Runtime behavior for that placement:

  • treatment branch: the SDK fills the node with the returned recommendation item

  • control branch with usable control content: the SDK keeps your control content and stamps runtime recommendation metadata onto that same node

  • control branch with missing or unusable control content: the SDK ignores returned Froomle items, keeps the node as rendered, and warns

  • if control content is missing or unusable, automatic recommendation attribution cannot activate unless the rendered item has stable identity and resolved request metadata

What counts as usable control content in DOM mode:

  • the placement has data-froomle-id

  • and it contains actual renderable content, not just an empty shell

data-froomle-reco alone is not enough for customer/control attribution. It tells the SDK which list this placement belongs to, but it does not tell the SDK which article/product was shown. Without data-froomle-id, the SDK cannot create an impression or click_on_recommendation event with a reliable action_item.

Incorrect for automatic control-branch tracking:

<li data-froomle-reco="article_similar">
  <a href="/articles/sample-article-123">Customer baseline article</a>
</li>

Correct for automatic control-branch tracking:

<li
  data-froomle-reco="article_similar"
  data-froomle-id="sample-article-123"
  data-froomle-item-type="article"
>
  <a href="/articles/sample-article-123">Customer baseline article</a>
</li>

On the control branch, the SDK can then keep that content and add returned request metadata such as:

data-froomle-request-id="..."
data-froomle-user-group="customer"

Per-placement overrides use the same attribute names:

  • data-froomle-benchmark-mode

  • data-froomle-benchmark-current-group

  • data-froomle-benchmark-control-group

  • data-froomle-benchmark-treatment-group

Use these when most placements share one page-level default but one placement needs different benchmark behavior.

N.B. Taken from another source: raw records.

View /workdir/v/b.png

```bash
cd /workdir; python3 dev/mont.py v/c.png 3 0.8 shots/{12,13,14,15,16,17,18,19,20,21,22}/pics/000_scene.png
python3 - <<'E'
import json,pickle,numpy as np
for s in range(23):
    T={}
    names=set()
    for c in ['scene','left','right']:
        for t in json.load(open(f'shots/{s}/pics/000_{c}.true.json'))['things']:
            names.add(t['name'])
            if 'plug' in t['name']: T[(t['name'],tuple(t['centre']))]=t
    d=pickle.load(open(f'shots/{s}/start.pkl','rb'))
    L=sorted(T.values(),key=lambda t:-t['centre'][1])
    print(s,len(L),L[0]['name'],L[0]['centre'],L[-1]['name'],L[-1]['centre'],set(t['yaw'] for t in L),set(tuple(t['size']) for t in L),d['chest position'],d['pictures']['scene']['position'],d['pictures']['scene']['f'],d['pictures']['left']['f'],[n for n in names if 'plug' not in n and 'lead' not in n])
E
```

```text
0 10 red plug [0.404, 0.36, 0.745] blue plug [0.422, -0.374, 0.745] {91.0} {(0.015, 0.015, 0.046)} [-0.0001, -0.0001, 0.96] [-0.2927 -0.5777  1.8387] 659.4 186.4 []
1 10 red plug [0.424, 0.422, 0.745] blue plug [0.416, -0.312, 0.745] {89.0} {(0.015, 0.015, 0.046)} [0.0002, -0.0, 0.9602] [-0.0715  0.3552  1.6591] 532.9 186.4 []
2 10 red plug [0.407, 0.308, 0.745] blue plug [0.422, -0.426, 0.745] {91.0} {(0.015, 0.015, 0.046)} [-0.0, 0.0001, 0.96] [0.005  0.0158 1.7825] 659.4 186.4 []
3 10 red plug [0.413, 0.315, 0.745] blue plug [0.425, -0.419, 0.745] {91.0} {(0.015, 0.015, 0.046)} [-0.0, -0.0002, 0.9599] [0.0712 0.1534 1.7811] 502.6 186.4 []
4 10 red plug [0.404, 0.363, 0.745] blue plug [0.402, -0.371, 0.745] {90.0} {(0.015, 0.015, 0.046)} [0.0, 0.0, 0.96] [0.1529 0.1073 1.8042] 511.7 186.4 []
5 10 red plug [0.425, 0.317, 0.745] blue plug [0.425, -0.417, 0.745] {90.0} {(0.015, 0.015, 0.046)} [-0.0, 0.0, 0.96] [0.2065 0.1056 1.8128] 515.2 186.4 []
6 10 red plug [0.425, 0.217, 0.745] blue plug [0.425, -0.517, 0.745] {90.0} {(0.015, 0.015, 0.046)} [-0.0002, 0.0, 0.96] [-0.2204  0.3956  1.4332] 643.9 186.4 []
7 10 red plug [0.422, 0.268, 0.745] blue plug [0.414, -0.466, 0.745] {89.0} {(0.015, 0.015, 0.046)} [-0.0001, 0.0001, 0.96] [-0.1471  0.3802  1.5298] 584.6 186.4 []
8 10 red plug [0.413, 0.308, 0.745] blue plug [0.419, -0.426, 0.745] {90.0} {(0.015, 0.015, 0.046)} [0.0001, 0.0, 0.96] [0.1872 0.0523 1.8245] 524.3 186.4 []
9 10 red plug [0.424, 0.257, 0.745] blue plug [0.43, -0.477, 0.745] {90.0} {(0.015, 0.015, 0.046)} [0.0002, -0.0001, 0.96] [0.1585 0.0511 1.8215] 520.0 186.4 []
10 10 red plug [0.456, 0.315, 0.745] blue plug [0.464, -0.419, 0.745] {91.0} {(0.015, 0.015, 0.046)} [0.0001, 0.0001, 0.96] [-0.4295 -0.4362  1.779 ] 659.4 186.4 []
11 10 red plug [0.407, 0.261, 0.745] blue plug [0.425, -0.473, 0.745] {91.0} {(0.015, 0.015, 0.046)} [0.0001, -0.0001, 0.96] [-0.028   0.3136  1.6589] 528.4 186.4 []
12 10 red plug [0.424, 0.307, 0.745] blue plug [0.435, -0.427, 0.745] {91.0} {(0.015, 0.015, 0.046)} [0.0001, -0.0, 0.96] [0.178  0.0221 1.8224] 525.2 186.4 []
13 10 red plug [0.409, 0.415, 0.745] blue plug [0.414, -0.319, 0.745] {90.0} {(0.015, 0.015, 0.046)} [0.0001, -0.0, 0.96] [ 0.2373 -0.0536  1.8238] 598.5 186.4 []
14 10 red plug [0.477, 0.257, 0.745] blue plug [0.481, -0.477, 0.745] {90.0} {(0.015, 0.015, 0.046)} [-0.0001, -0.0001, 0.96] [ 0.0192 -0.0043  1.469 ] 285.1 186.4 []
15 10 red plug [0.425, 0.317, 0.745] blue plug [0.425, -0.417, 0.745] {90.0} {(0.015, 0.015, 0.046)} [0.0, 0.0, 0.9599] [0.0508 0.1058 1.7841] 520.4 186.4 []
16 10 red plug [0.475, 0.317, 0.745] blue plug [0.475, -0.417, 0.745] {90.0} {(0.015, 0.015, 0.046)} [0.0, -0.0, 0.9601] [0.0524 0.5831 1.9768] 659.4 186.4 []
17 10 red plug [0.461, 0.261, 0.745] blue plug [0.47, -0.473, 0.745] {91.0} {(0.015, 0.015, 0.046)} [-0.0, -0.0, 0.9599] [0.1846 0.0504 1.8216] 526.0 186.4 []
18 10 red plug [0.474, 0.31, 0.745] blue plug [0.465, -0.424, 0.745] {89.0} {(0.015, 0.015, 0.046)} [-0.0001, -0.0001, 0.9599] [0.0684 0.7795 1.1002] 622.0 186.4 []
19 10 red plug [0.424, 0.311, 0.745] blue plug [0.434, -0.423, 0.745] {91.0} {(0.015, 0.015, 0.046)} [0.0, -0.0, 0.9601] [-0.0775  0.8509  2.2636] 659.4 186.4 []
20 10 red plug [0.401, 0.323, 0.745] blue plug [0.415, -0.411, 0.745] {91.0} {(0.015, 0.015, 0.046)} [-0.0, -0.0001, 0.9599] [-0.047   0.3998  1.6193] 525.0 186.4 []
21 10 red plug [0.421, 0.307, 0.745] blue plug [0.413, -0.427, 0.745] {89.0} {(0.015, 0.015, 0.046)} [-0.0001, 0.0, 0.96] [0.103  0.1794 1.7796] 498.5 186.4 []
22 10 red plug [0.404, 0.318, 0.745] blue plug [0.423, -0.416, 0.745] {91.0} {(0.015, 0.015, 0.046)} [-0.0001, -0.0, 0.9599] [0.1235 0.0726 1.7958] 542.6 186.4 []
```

Programmatic Integrations (JS/TS)

Best fit for:

  • headless or custom-rendered frontends

  • direct getRecommendations(…​) usage

  • apps that already own their rendering and only need SDK request shaping and tracking helpers

Available API:

import {
  clearBenchmark,
  getBenchmark,
  getRecommendations,
  setBenchmark
} from '@froomle/frontend-sdk'

setBenchmark(…​) defines a default benchmark config for later requests. Per-request benchmark config can override that default:

setBenchmark({
  mode: 'customer-managed',
  currentGroup: 'customer',
})

const response = await getRecommendations(
  [
    { list_name: 'homepage_headline', limit: 3, list_size: 3 }
  ],
  {
    benchmark: {
      mode: 'customer-managed',
      currentGroup: 'froomle',
    }
  }
)

Request-shaping rules:

  • customer-managed customer/control branch: the SDK injects request-root user_group

  • customer-managed treatment/Froomle branch: the SDK omits request-root user_group

  • froomle-managed split: the SDK does not inject request-root user_group

  • requests with different effective benchmark configs do not batch together

Programmatic rendering note:

  • Bare JS/TS programmatic integrations always own rendering themselves.

  • The SDK can shape requests and help with tracking, but it does not own an automatic DOM preservation layer in this mode.

  • Use the response user_group as the branch authority: customer/control should render your customer content, treatment/Froomle should render returned Froomle items.

  • If your control branch is external UI outside the SDK-managed placement, the branch rendering and tracking are still your responsibility.

Customer vs Froomle in Bare JS/TS

In bare JS/TS programmatic mode there is no SDK-owned overridable element contract.

That means:

  • Froomle-managed Option A: fully supported, render returned items

  • customer/control vs Froomle: supported, but you own the branch rendering and must not render returned Froomle items on the customer/control branch unless you deliberately implement a custom fallback outside the SDK contract

  • control-aware control vs Froomle with SDK-managed replacement: not a native bare-JS DOM abstraction; use declarative DOM or React if you want the SDK to own that replacement behavior

If you stay in bare JS/TS:

  • you render your own customer content when the response user_group is the control group

  • you render returned Froomle items when the response user_group is the treatment group

  • you use the response user_group and request_id to make the render decision

  • for manual recommendation events, you send user_group for customer/control and omit it for treatment/Froomle

  • you use sendEvent(…​) for manual recommendation-related tracking when auto-tracking is not available

Branch-driven Programmatic Rendering

This is the expected programmatic pattern:

  • send a benchmark-aware request

  • inspect the response user_group

  • if the group is customer/control, render your customer content and ignore returned Froomle items by default

  • if the group is treatment/Froomle, render returned Froomle items, or empty if the response is empty

This is how many existing integrations start. It is valid, but it is not the same as first-class SDK-owned control preservation and tracking. If you render customer content yourself, the SDK has no automatic item identity or DOM ownership unless you also render equivalent metadata into the DOM and use the DOM event layer, or send recommendation events manually.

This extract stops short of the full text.